Les remous fascinants et effrayants des
Chutes du Niagara. Le bruit insoutenable. Les projections d’eau. La
destination parfaite pour un voyage de noces. Et l’autre face de la
ville américaine toute proche : le Love Canal, empli de déchets
toxiques, sur lequel s’empoisonnent des habitants sans défense. La
richesse et le drame. Parfois, le drame tout court dans un décor de
carte postale, quand un pasteur se jette dans les Chutes au lendemain
de son mariage.
Ariah, la jeune veuve, a eu alors le
sentiment d’être damnée. De n’avoir pas droit au bonheur. Ou
seulement de manière provisoire : quand le brillant avocat
célibataire et flambeur Dirk Burnaby la prend sous son aile, décide
avec sincérité de l’aimer pour toujours, Ariah s’engage très
vite au mépris de l’opinion publique dans un deuxième mariage,
convaincue cependant de ce que Dirk la quittera un jour. Et résolue
à reporter son affection sur ses enfants.
Joyce Carol Oates, romancière
généreuse, écrit plusieurs histoires en une. A elle seule, Ariah
possède trois vies, dont les deux premières sont chaque fois
gommées par la suivante – mais laissent des traces silencieuses
que ses enfants auront un jour le courage de retrouver. Les aspects
privés se doublent en outre de la tragique affaire de pollution
mortelle déjà évoquée. Dans laquelle Dirk, passionné pour une
cause juste – et ébranlé par son attirance pour la femme qui l’a
convaincu de se battre pour elle – laissera beaucoup plus que sa
réputation.
Au verso d’une jolie carte postale,
les mots semblent souvent d’avoir pas d’importance.
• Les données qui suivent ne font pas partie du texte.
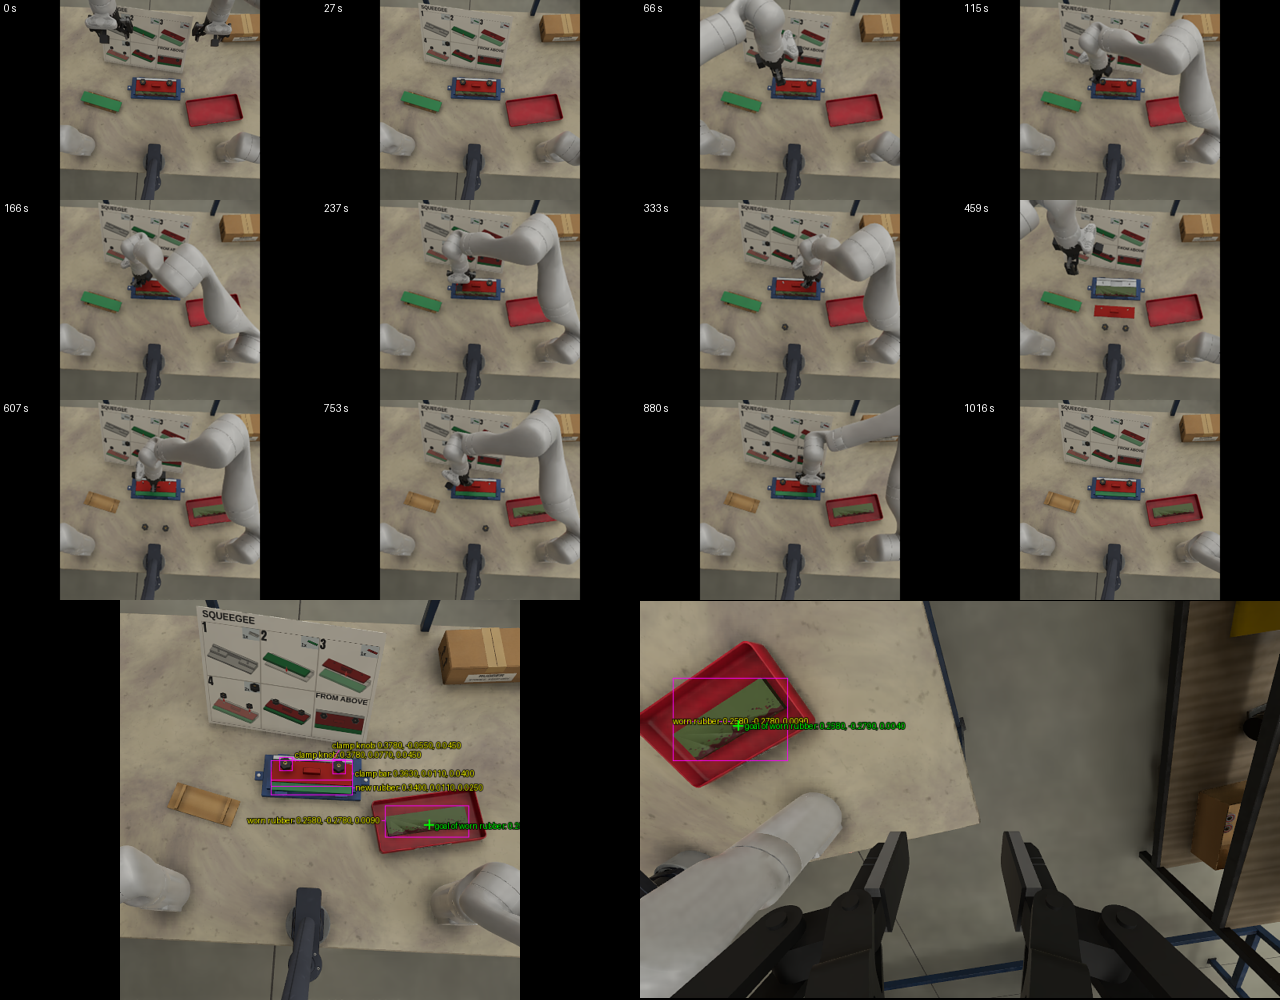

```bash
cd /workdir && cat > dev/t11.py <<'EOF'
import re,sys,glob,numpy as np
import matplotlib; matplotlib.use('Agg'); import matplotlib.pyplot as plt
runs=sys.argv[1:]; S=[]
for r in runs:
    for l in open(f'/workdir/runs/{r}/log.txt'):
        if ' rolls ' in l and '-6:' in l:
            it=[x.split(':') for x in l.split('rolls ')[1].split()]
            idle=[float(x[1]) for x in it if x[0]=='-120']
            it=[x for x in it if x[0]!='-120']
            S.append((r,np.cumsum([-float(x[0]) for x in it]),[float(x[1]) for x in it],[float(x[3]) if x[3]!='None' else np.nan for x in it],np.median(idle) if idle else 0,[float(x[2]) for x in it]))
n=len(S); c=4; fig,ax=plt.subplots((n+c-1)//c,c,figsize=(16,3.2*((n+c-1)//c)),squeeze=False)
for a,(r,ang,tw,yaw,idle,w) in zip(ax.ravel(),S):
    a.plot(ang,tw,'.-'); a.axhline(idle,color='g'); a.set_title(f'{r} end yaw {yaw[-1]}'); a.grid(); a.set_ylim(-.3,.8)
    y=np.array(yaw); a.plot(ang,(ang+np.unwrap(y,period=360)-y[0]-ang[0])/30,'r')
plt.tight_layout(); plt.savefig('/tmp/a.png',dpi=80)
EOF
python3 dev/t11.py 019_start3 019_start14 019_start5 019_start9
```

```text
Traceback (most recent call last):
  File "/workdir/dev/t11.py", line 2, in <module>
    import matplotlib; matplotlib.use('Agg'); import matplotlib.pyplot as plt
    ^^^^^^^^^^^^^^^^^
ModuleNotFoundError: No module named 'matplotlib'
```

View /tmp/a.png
Ici, ils se
gonflent de vagues terribles nourries de secrets délétères. Ils
emplissent un livre dans lequel on atteint très vite le point de
non-retour : le courant est puissant, il faut se laisser
emporter.
De la même manière que plusieurs
sujets s’interpénètrent, plusieurs lectures différentes, selon
la sensibilité de chacun, peuvent être faites des Chutes.
Aucune ne sera neutre, tant la passion affleure chez tous les
personnages.
P.-S. Le roman ressort dans une nouvelle collection de poche, Fugues, inaugurée aujourd'hui avec quatre premiers titres, dont celui-ci.